Fig. 1: Zwitterionic nanoplasmonic bio-mesh fabrication, characterization, and antifouling demonstration.

A Schematic illustration of the zwitterionic nanoplasmonic bio-mesh fabrication process, highlighting the use of reverse nanoimprint lithography and the mechanism by which L-cysteine self-assembled monolayers on nanolaminated plasmonic nanoantennas (NLPNAs) confer antifouling properties. B Visual and microscopic characterization of zwitterionic nanoplasmonic bio-meshes: Oblique-angle and top-down camera images showcasing macroscopic features, top-down bright-field and SEM images revealing surface morphology, and cross-sectional SEM image alongside a schematic illustrating the NLPNA structure. C Experimental timeline depicting the sequential exposure of SERS devices to serum, water, and R6G-spiked serum, with green regions indicating active SERS measurement periods. D Comparative ERS-normalized SERS spectra of L-cysteine-functionalized and bare SERS devices in serum, water, and R6G-spiked serum, highlighting the impact of L-cysteine on protein fouling and R6G detection.

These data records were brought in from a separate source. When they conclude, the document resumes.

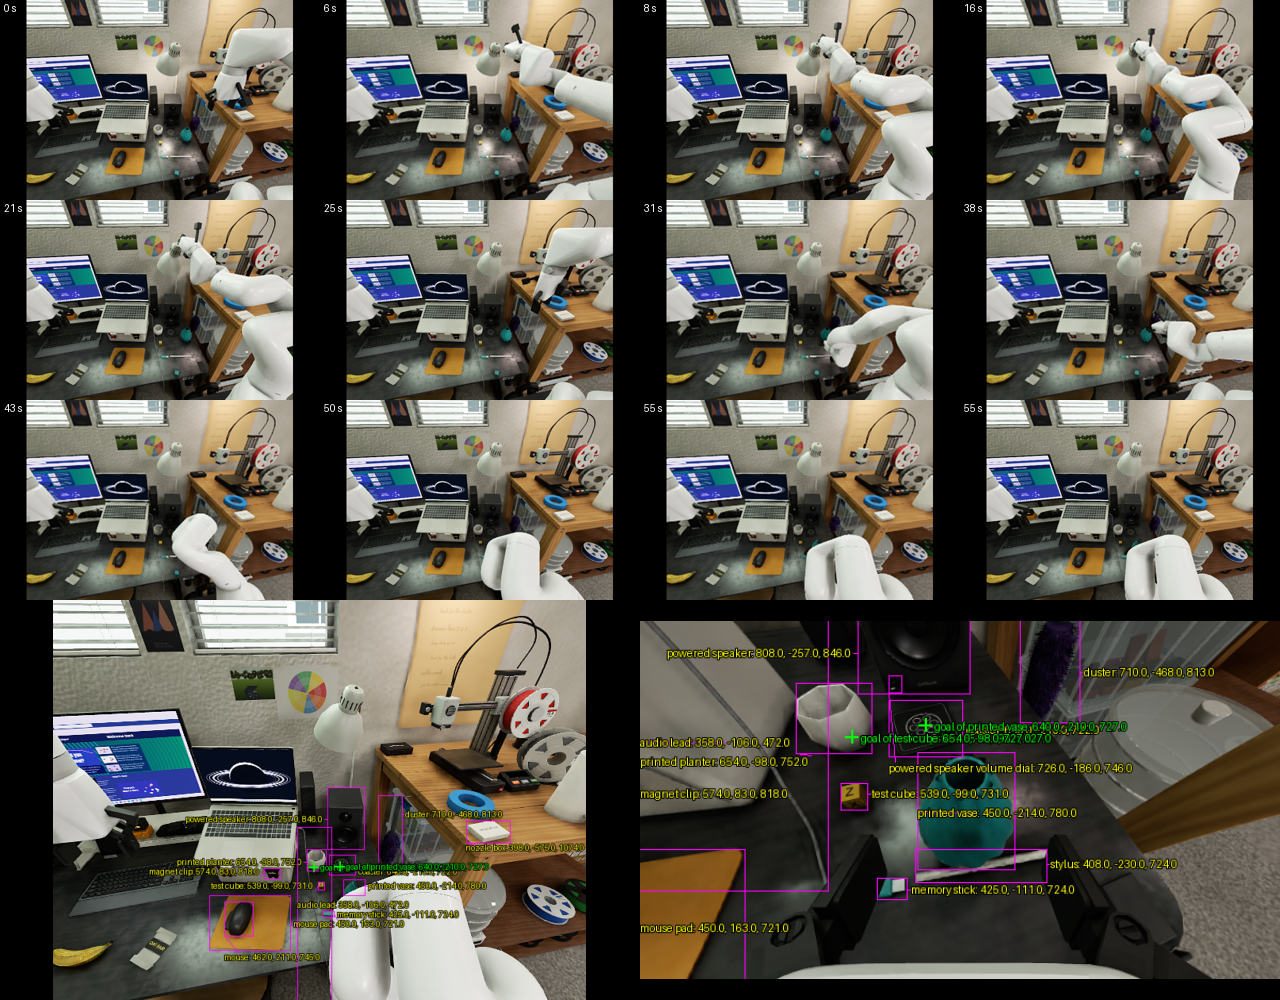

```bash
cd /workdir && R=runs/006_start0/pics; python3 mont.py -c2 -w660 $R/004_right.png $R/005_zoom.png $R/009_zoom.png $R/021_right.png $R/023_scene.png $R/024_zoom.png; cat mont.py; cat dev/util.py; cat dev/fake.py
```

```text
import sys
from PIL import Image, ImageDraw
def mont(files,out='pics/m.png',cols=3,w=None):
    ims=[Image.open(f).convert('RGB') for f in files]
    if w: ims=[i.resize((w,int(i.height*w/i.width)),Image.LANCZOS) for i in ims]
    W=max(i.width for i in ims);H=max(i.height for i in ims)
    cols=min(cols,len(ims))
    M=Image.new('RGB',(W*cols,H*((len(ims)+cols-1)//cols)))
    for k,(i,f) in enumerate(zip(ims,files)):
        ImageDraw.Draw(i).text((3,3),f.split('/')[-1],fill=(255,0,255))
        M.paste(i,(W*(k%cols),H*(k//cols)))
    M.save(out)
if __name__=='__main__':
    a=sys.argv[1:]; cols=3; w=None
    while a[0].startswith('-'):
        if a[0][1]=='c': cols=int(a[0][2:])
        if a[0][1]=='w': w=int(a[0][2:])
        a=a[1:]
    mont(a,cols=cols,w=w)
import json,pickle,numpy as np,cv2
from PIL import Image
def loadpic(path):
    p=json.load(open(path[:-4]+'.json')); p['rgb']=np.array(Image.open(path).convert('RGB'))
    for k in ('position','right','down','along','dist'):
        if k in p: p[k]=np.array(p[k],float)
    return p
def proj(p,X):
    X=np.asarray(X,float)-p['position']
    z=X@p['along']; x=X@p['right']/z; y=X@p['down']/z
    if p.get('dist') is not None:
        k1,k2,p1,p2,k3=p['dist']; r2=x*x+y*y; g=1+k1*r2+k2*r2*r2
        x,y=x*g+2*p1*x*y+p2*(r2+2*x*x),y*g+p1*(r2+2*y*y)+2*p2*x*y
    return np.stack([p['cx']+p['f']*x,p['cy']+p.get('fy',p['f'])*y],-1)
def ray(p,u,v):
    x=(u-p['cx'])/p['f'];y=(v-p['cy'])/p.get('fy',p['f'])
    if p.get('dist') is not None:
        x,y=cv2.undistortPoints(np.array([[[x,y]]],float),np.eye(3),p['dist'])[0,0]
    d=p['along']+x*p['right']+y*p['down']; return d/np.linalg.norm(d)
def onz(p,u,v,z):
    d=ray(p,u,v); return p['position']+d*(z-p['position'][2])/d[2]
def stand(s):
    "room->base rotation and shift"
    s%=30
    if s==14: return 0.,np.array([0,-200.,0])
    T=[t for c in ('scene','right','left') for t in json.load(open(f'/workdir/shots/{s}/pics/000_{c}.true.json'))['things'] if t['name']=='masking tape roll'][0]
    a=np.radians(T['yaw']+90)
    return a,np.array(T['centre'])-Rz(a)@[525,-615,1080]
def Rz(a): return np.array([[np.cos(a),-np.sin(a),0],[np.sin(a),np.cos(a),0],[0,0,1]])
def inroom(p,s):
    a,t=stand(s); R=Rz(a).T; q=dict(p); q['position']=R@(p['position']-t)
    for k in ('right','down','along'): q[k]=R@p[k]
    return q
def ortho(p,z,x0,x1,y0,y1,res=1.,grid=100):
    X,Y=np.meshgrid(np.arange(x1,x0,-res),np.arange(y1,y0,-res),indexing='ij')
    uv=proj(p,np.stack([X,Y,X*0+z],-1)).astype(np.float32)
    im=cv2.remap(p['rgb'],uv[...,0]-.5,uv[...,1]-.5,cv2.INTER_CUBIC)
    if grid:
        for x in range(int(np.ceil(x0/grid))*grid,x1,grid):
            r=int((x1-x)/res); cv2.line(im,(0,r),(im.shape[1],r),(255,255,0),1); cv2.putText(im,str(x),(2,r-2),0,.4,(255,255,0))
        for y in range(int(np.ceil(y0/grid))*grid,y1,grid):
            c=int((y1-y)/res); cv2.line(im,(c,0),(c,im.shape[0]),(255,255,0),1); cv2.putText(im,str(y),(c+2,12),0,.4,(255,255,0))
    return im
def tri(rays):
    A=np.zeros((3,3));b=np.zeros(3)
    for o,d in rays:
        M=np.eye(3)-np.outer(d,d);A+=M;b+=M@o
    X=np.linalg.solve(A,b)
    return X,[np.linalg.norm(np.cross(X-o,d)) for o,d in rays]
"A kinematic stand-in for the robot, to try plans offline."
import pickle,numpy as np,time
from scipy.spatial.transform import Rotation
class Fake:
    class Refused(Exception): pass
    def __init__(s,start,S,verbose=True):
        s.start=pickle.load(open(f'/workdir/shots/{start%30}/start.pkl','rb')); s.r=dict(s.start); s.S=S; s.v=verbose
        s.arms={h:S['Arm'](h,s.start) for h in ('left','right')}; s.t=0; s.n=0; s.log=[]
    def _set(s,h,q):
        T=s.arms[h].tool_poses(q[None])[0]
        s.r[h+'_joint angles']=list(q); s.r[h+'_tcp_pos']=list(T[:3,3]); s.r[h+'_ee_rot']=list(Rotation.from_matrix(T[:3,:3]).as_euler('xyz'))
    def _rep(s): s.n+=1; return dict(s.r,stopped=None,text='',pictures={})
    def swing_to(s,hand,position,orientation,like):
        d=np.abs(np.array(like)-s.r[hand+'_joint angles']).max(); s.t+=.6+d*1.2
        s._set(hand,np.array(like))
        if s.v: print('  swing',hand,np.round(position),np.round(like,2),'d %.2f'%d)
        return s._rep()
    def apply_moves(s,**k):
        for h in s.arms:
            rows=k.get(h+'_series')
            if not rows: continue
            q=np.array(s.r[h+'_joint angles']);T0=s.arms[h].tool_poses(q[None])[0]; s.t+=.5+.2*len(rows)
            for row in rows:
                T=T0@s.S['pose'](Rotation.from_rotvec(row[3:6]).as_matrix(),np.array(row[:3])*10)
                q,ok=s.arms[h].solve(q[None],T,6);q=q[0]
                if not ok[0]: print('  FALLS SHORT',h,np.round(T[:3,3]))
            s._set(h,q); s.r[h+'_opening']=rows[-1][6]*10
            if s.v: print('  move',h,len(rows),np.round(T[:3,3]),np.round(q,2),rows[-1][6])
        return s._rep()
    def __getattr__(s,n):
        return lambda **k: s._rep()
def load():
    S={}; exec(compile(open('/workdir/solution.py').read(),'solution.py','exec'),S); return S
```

Shaded regions represent standard deviations from 50 individual spectra. E Time-resolved ERS-normalized intensities of characteristic Raman peaks for serum protein (1245 cm⁻¹) and R6G (1507 cm⁻¹) in different solutions, further demonstrating the antifouling efficacy of L-cysteine functionalization. Error bars represent standard deviations from 50 datapoints. *** represents p values < 0.001, indicating statistically significant difference. F Time-resolved 2D maps of the characteristic ERS-normalized Raman peak for serum protein (1245 cm⁻¹) in different solutions.